As an aside, there is a questionable assumption here that it is not possible to 'maintain academic standards' while also being a non-selecting school. That to include all students regardless of their starting point must come at the expense of academic standards. This disregards the hundreds of excellent schools that admit students with learning disabilities, and there are plenty around where I live, who have managed to maintain exceptionally high academic standards. It is clearly possible to maintain academic standards and admit students with learning disabilities, as has proven to be the case.

And what is even meant by "maintaining academic standards" anyway? The term is so vague and indefinable as to be meaningless. It only makes sense if you assume they mean higher academic standards and are using it as a relative term.

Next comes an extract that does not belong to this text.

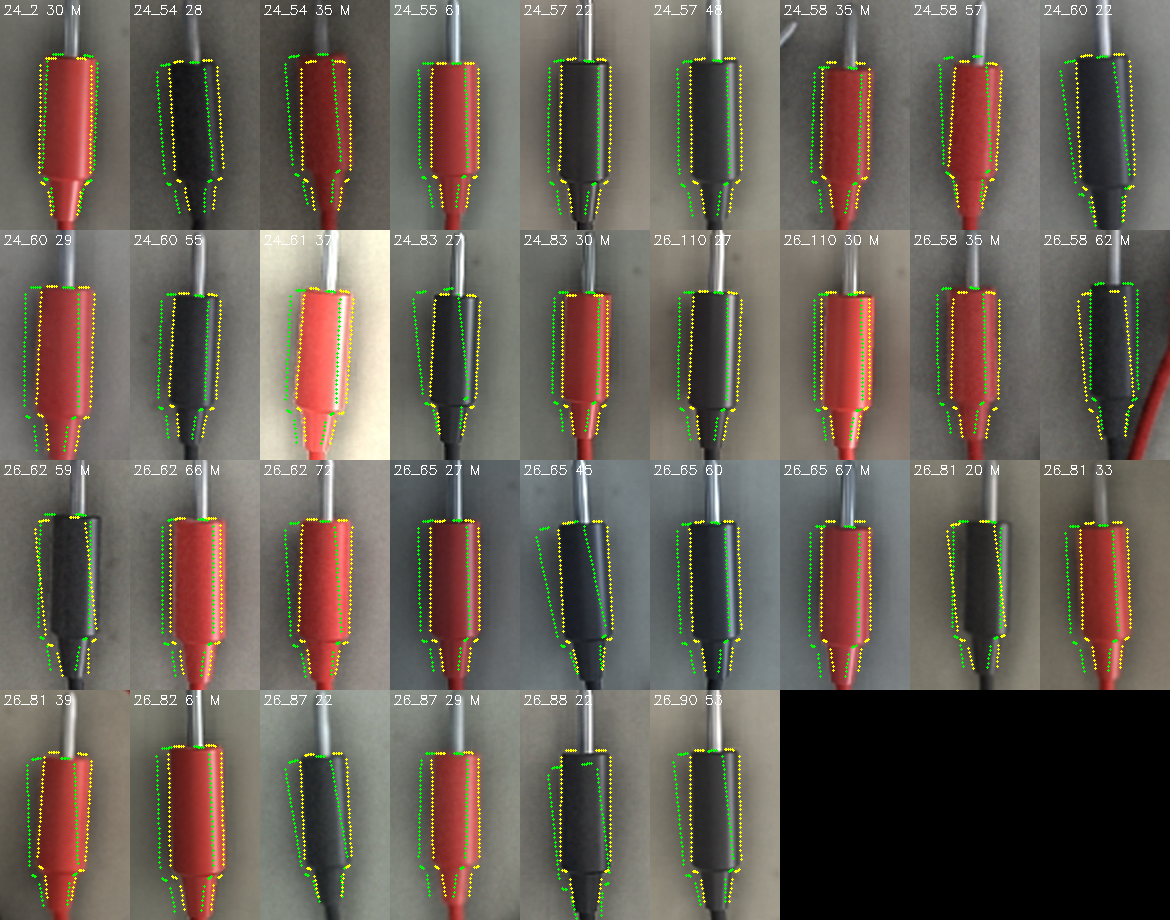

In other words, the unspoken aim for selective schools is to maintain higher academic standards than other schools around them. But if this aim is fully realised it would, by definition, have the effect of maintaining lower academic standards in other schools.



The people deciding on whether or not this is a legitimate aim, are speaking with the voice of the victors. The legitimacy of segregating children in this way is unlikely to be questioned by those who know that their children will be at the top of the pile. It is a case of the law being used by those who already have it in order to preserve it for themselves, rather try and work towards a more level playing field. In the meantime thousands of parents across the land are seeing their children, at 10 years old, five years old, separated from their peers and neighbours because they haven't been able to pass a test. The fact that they are not all up in arms should not blind us to our responsibility to ensure that discrimination law should work for everyone, including (and especially) those who do not have the loudest voices.

The verdict I quoted earlier suggests that academic selection is justified because there has to be a two-tier education system and, despite the discriminatory nature of these admissions tests, they are necessary in order to keep the selective schools in the top tier. Schools have to be able to exclude students with learning difficulties, otherwise they would not be able to attract the kind of parents and students who guarantee the academic success of this school and, in the case of independent schools, pay their wages. Without being able to exclude children who do not pass the test, the two-tier system would crumble.

Accepting this as a legitimate part of national education policy means accepting that (a) there will inevitably be a two-tier system of schooling whereby some schools have lower academic standards built into the admissions process, and that (b) these schools are the only ones where children with learning disabilities are allowed to go.

Firstly, this is incompatible with the government's stated desire to maintain high academic standards across all schools in the country. This is a laudable desire, but when it is not backed up by structural reforms that would actually support rather than hinder this aim, then it starts to feel like these are just empty, meaningless words.

But I also cannot see how it complies with the spirit of the UN Convention of the Rights of the Child, which states:

"State parties [must] recognize the right of the child to education, and with a view to achieving this right progressively and on the basis of equal opportunity... without discrimination of any kind." (Article 28)

Maintaining higher academic standards than other schools nearby might be a legitimate aim for the individual school, but surely any local authority has to consider whether this is a legitimate and justifiable aim for the area. And any national government has to look at whether the aims of a school can truly be legitimate if they come at the expense of other children who have done nothing to deserve being discriminated against in this way.